Сквозь утренний пар реки Пинг я вхожу в город, похожий на раскрытый лотос. Башенки ступ словно поплавки, отражённые в воде, слегка подрагивают при каждом движении течения. Между ними — испытанные тропами охотничьи угодья: смешанные тиковые рощи у подножия Дой Сутеп и криволесье, где дым фонарей ведёт к ночному базару.

Дыхание Пинга
На изгибах Пинга вода сойотрофная — бедная минералами, но прозрачная, будто линза окуляра. В такой среде крупный махсир предпочитает стоять под нависшими корнями бамбука. Забрасываю стример-“крылан” из волосяного покрова сероу, и каскадная атака рыбины напоминает удар рогатой гауры по щиту капкана. К локальному жару быстро привыкаешь: над поверхностью тянет только из цветочной пыльцы, а под ней прохлада, где финикийская медь блёсны играет солнечным зайчиком.
Трофейные воды
После полудня ухожу к водохранилищу Мае-Нгат. На эхолоте — ступенчатый профиль, заросший волнообразными ложбинами. Вода там олигохалиновая, проводимость ниже, чем в большинстве северных таиландских водоёмов, зато кислород щедр. Змееголов поднимается к поверхности, втягивает воздух, издавая звук, похожий на щёлк кремнёвого замка. С лодки применяю шарнирный “снаряд-надуван”, воблер с полой капсулой: удар хищника беспощаден, хлыст графитового бланка поёт контрапунктом к цикадному оркестру.
Лес и храмы
К сумеркам пересекаю населённые кварталы, где запах жасмина перемешивается с дымом подслащённого табака. В храме Ват Лок Моли монахи кормят карасей, и каждый клочок воды кипит чаёвкой — смесь бобовой муки и риса. Отбрасываю спиннинг, беру подслеповатый арбалет “каракой” для ночной охоты на древесного крылокуна: мелкий сумеречный зверь, ценимый за шкурку, живущую жизнью живой лианы.
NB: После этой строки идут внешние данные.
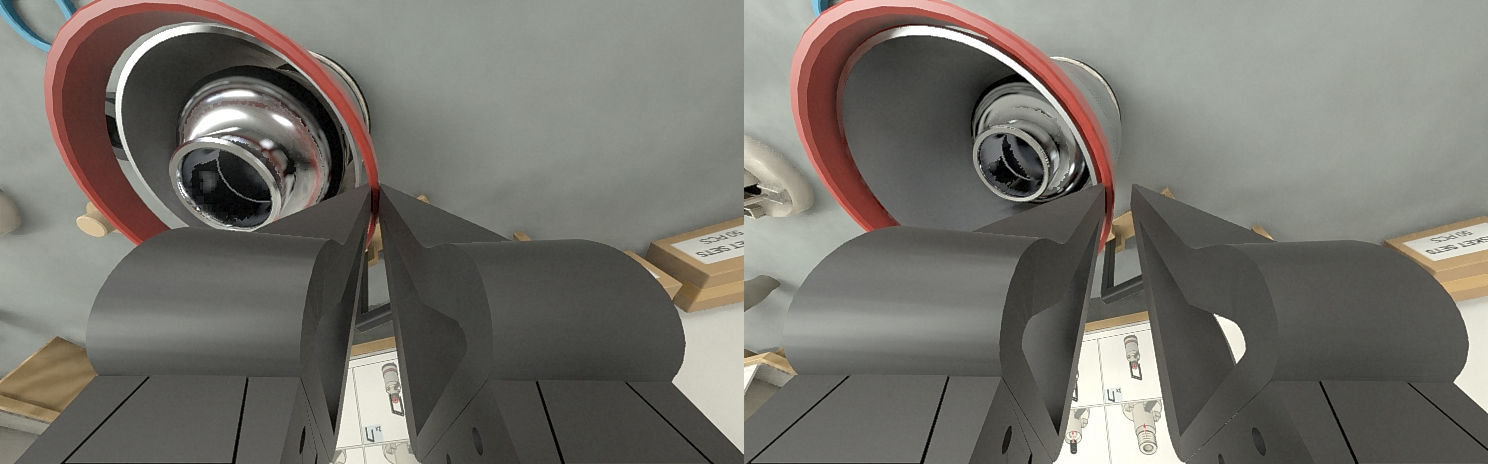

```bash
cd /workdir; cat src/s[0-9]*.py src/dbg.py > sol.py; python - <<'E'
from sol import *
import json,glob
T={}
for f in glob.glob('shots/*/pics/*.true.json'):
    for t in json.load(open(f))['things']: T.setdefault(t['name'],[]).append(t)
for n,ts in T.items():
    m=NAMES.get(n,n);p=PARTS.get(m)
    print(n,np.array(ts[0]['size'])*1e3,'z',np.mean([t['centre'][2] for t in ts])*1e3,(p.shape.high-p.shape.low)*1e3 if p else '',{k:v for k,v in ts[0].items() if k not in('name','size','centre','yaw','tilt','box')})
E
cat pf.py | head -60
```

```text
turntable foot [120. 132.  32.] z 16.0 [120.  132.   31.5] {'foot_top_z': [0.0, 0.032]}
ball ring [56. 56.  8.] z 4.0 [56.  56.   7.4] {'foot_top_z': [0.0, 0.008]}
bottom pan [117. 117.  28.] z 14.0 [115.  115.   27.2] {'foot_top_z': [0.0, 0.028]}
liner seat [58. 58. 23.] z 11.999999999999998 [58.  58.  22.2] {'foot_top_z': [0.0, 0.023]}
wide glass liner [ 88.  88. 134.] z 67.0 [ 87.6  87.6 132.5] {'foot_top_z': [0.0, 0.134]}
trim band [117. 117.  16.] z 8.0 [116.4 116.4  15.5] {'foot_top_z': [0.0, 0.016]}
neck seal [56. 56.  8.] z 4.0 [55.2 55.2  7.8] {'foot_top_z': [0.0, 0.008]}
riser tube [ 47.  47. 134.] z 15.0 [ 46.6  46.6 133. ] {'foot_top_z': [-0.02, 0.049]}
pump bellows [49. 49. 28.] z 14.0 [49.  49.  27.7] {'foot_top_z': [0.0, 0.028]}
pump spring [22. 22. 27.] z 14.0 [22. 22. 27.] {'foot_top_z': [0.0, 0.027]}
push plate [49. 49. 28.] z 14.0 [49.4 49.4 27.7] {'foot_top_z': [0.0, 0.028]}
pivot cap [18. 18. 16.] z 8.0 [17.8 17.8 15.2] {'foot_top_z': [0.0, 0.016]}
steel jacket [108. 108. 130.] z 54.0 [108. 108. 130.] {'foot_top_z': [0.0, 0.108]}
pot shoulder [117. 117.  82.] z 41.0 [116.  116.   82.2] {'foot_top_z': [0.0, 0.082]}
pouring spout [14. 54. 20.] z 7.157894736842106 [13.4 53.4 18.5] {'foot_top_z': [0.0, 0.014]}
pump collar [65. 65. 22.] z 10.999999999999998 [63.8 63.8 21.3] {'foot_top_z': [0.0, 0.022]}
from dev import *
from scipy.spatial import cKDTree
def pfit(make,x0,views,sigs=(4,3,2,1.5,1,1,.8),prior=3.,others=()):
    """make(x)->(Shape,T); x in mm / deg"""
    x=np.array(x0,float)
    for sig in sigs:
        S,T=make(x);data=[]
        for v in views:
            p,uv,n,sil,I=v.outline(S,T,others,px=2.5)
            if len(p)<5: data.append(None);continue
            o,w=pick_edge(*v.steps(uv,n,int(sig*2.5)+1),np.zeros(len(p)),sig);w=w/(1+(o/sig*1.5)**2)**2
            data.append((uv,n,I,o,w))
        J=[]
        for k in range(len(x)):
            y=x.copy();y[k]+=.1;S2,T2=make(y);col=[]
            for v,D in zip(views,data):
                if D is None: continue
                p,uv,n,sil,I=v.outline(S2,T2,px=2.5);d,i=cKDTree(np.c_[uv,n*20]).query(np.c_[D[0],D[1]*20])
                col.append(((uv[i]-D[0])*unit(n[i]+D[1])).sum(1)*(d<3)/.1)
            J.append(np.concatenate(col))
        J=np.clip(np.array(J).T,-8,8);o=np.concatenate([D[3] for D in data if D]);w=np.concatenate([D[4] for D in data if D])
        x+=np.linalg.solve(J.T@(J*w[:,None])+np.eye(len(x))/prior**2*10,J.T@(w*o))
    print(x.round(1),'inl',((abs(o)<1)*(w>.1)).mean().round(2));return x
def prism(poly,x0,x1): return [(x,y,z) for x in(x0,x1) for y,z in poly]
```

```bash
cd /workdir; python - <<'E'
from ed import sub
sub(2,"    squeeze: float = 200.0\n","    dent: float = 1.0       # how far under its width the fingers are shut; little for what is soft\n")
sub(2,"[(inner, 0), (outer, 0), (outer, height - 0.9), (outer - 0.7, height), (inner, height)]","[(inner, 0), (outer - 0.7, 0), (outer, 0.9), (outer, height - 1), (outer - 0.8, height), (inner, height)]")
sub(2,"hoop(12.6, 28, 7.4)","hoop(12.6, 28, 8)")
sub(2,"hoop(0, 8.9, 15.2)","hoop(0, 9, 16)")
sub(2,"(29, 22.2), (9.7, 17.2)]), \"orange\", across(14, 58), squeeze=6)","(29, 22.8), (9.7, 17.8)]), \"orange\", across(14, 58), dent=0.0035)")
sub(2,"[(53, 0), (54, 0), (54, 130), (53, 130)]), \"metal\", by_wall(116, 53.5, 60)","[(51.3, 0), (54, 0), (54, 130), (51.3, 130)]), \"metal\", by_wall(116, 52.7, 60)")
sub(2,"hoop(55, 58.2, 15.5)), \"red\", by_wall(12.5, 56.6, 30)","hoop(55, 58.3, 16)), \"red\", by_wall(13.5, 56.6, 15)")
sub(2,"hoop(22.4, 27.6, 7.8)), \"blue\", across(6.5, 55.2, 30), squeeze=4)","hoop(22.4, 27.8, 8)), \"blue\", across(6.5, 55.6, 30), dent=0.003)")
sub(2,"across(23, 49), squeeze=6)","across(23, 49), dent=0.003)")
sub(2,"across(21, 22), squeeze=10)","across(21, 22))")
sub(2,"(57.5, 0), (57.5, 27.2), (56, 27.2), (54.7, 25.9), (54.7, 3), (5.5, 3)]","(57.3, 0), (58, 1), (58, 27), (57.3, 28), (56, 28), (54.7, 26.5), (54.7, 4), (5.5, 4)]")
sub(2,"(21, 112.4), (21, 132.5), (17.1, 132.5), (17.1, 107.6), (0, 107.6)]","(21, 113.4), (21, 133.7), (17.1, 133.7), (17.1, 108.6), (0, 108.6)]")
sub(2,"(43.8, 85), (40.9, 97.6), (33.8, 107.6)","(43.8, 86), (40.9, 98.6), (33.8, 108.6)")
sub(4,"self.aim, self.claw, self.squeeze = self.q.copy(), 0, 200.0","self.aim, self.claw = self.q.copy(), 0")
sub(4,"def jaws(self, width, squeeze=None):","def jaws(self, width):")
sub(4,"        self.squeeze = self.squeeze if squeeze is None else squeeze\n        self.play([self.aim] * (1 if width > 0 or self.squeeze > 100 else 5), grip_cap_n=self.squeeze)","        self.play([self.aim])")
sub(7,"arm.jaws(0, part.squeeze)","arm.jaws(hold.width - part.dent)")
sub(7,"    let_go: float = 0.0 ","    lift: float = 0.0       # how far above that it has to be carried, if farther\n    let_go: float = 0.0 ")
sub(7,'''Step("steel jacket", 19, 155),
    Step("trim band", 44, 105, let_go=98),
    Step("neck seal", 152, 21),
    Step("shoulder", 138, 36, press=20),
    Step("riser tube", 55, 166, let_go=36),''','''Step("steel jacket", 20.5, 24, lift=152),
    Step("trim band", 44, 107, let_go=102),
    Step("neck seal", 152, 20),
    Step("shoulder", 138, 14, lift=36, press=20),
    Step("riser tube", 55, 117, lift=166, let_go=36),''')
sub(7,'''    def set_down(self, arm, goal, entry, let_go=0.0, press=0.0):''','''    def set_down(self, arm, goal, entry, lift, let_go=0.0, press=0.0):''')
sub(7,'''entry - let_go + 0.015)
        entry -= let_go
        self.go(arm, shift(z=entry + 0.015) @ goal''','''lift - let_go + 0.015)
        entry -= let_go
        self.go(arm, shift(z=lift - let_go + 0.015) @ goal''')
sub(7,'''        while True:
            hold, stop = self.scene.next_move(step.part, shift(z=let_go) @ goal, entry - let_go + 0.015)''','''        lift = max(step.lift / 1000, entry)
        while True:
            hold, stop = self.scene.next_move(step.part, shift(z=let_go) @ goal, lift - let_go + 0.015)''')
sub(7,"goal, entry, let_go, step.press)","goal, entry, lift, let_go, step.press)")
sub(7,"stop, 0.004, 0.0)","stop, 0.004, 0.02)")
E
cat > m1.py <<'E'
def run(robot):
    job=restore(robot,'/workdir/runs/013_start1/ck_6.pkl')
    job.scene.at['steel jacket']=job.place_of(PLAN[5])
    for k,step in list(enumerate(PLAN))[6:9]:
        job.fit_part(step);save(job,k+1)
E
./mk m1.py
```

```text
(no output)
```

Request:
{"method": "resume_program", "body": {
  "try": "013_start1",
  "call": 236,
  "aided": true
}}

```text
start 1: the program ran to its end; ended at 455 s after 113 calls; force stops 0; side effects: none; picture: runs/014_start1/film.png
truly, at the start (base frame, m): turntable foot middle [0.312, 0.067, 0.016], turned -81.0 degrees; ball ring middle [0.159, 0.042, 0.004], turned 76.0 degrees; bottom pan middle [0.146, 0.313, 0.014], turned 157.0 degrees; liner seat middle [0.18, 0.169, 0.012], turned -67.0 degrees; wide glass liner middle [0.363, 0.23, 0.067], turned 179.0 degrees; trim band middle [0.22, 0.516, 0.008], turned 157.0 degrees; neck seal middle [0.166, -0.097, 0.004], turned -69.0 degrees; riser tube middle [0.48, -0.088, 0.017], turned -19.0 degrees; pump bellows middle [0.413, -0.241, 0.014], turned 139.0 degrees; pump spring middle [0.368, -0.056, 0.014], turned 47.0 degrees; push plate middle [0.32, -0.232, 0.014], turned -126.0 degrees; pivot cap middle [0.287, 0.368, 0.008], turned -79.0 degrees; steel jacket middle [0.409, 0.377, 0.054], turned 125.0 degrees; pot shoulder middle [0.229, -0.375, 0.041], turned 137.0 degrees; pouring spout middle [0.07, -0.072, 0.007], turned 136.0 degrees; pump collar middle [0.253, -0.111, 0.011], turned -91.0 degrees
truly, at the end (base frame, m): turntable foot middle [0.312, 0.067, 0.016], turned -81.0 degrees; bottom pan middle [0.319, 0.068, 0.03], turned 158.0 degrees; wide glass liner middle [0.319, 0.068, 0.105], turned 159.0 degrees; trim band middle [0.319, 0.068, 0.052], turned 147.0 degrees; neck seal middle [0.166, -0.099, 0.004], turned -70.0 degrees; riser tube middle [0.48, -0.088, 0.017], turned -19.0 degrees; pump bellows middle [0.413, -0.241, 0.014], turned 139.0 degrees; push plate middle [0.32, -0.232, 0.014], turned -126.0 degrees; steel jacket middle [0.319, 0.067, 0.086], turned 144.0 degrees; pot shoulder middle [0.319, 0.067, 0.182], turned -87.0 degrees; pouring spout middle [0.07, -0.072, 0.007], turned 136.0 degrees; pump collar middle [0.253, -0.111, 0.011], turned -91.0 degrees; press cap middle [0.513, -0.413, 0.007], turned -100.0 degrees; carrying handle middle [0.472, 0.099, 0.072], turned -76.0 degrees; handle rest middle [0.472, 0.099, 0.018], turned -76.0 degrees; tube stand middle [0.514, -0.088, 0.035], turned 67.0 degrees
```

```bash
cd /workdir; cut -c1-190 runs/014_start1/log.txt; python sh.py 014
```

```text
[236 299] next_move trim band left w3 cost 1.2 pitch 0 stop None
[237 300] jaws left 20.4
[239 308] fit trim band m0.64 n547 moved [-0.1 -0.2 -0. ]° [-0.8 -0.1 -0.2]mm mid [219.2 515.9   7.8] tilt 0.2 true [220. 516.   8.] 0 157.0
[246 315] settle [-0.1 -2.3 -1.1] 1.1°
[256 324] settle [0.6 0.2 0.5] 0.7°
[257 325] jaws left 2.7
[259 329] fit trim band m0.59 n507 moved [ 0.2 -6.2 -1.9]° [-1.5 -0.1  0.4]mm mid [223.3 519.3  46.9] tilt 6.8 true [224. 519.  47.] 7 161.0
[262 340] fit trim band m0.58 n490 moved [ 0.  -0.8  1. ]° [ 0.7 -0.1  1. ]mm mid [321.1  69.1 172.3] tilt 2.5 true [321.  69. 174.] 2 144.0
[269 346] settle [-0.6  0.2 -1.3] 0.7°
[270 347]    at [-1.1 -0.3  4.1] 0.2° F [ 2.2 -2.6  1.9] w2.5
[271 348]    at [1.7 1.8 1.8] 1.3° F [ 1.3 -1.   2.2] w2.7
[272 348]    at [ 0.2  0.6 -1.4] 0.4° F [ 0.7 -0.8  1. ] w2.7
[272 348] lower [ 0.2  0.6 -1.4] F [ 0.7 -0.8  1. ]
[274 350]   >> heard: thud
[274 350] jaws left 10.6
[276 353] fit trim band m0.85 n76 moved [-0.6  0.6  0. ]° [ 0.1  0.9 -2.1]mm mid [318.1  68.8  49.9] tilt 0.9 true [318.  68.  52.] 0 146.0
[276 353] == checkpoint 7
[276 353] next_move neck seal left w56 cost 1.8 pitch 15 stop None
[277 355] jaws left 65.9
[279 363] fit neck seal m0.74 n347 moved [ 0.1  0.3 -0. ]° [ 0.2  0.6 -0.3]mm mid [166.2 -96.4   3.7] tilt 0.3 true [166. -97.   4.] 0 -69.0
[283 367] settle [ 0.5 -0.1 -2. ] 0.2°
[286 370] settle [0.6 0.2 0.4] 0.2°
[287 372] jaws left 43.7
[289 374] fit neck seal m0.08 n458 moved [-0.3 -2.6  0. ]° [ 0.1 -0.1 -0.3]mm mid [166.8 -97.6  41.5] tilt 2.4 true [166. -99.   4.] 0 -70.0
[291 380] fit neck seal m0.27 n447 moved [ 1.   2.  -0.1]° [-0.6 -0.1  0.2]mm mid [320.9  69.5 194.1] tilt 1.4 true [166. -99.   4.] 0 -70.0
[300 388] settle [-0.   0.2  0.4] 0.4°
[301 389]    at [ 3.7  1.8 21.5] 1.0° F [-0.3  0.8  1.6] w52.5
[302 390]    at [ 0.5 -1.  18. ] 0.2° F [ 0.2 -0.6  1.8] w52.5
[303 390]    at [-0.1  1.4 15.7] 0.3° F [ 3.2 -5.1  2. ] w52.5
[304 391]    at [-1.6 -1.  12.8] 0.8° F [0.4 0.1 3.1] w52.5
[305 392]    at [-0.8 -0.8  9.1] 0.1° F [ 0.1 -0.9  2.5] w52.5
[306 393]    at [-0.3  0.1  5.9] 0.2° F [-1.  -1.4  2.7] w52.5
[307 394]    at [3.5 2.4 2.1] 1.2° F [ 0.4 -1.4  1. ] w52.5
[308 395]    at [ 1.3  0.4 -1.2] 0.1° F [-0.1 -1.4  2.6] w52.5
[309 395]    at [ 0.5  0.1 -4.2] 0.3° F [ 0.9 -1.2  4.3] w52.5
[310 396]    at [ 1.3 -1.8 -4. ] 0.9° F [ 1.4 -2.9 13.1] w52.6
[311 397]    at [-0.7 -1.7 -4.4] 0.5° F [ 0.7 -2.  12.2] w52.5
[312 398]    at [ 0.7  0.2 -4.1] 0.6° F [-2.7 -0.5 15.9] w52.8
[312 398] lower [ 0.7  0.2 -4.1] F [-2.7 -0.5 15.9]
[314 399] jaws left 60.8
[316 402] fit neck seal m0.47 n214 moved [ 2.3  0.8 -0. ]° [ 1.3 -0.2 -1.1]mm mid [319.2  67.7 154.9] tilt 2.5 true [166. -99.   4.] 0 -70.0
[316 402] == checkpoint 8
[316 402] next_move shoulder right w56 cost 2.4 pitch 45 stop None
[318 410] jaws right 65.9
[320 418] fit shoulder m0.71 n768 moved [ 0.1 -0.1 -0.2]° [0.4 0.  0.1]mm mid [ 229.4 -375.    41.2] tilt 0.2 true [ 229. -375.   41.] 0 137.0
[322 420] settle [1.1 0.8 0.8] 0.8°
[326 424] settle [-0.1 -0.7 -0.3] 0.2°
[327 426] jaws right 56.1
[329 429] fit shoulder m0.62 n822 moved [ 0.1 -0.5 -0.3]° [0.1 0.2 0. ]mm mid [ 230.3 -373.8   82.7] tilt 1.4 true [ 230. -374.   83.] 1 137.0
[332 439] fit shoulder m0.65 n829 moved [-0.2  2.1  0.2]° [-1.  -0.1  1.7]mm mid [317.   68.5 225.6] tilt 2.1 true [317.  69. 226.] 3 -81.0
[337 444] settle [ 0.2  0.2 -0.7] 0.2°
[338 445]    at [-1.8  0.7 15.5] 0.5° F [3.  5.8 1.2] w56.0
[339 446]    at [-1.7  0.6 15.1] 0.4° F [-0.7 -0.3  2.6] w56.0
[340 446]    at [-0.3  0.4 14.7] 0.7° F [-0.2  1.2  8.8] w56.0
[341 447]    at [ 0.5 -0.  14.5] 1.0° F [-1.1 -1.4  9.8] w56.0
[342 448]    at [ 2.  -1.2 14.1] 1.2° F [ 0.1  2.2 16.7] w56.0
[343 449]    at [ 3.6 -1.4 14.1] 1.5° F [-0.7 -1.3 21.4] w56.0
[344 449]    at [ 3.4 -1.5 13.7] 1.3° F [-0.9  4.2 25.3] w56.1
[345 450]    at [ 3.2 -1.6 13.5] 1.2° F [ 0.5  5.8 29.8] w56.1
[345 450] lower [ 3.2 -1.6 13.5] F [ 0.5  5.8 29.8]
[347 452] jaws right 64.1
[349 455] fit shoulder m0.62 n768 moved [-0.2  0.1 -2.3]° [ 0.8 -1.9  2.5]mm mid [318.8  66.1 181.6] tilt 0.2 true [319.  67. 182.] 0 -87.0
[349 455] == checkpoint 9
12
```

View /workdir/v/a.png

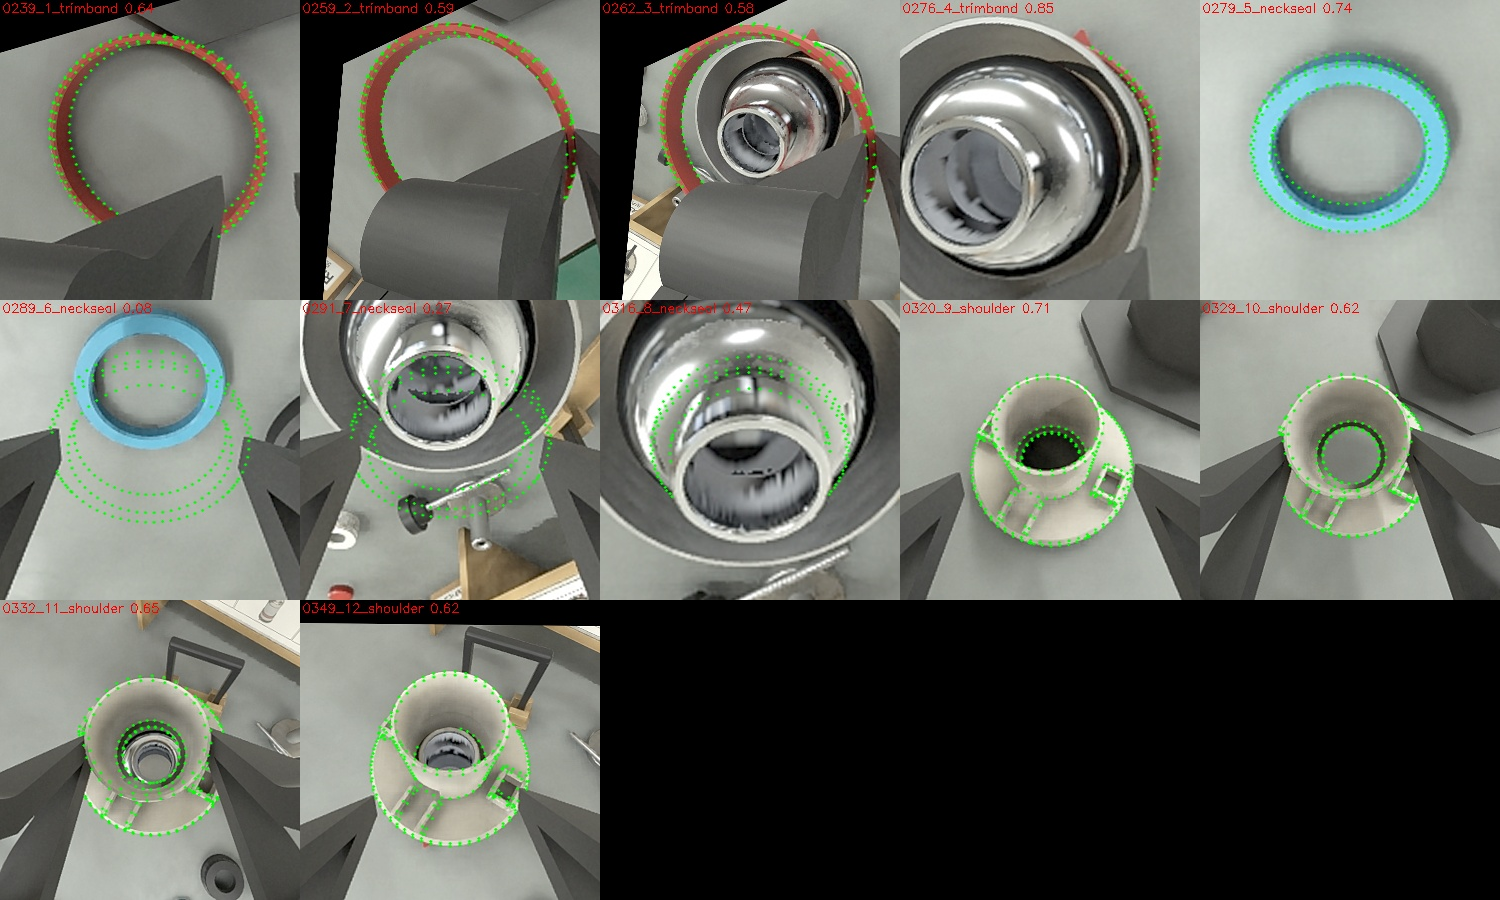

Стражники храма улыбаются: у них к охотнику отношение уважительное, ведь традиция ловли диких зайцев “нгу мэо” и сейчас жива в горах Чиангдао.
Шкурки пахнут терпентином, а вяленый сом плавает в тамариндовом бульоне — так встречает меня вечерняя кухня Чиангмая. Люблю торговаться за сухари “камтонг” для прикормки: ферментированный рис даёт кислоту, способную разбудить даже сонного усача. Встречаю старого наставника — хмурую ткачиху Нанг Плой, что держит сеть “паям”: плетение ромбом 8×8 мм, рассчитанное на малька. Она напоминает: «Замешивай прикорм в час “кханг-кхео”, когда луна станет зеленей утреннего чая». Примета работает: карась-пещерник, окрашенный как броня древнего доспеха, ложится в садок.
В горах за городом
На рассвете двигаюсь к хребту Дой Интанон. Высота даёт иной воздух: эвтрофные ручьи, насыщенные бурой взвесью, скрывают форель с мраморным узором. Применяю «карнизный заброс»: короткий одноручник уходит под арку лиан, мормышка “ламсинг” сползает с листа, будто сбитая мотылька. Выхватываю рыбу, и полоска пигмента напоминает дорожную карту древних торговых караванов.
Город за спиной шумит молитвами, но звук гонга мягче, чем всплеск хвоста трофейного сома. Чиангмай даёт одновременно шелест монахов-калачиков и стук катушечной трещотки. Здесь мистика храмовых глицерин соседствует с практикой точного броска, а аромат сандала вплетается в запах прокопчённого ружейного масла. Такая смесь делает северную столицу по-настоящему притягательной для того, кто ищет гармонию между культурой и добычей.
Храню в журнале данных маршруты “рутид ла” — древнего пути солевых носильщиков, сегодня — тропы охотников на джунглевых фазанов. Там, где раньше звучали колокольчики слонов, нынче звенит фрикцион. Однако дух предков ощущается в каждом шорохе. Приходишь к костру, снимаешь подсумок, сушишь порох, а в тишине леса слышится невидимый хор воронов, будто город продолжает беседу с охотником даже через горную гряду.
Под занавес путешествия я возвращаюсь к реке Пинг. Вода темнеет, словно отливка из патинированной бронзы. Выпускаю махсира, пойманного днём: его броня пульсирует серебром и золотом. Рыба уходит к корням бамбука, а за спиной расцветает салют фонариков “кхом-лой”. Чиангмай прощается деликатно, словно опытный лесной проводник, — коротким кивком и шорохом крыльев сотни бумажных птиц.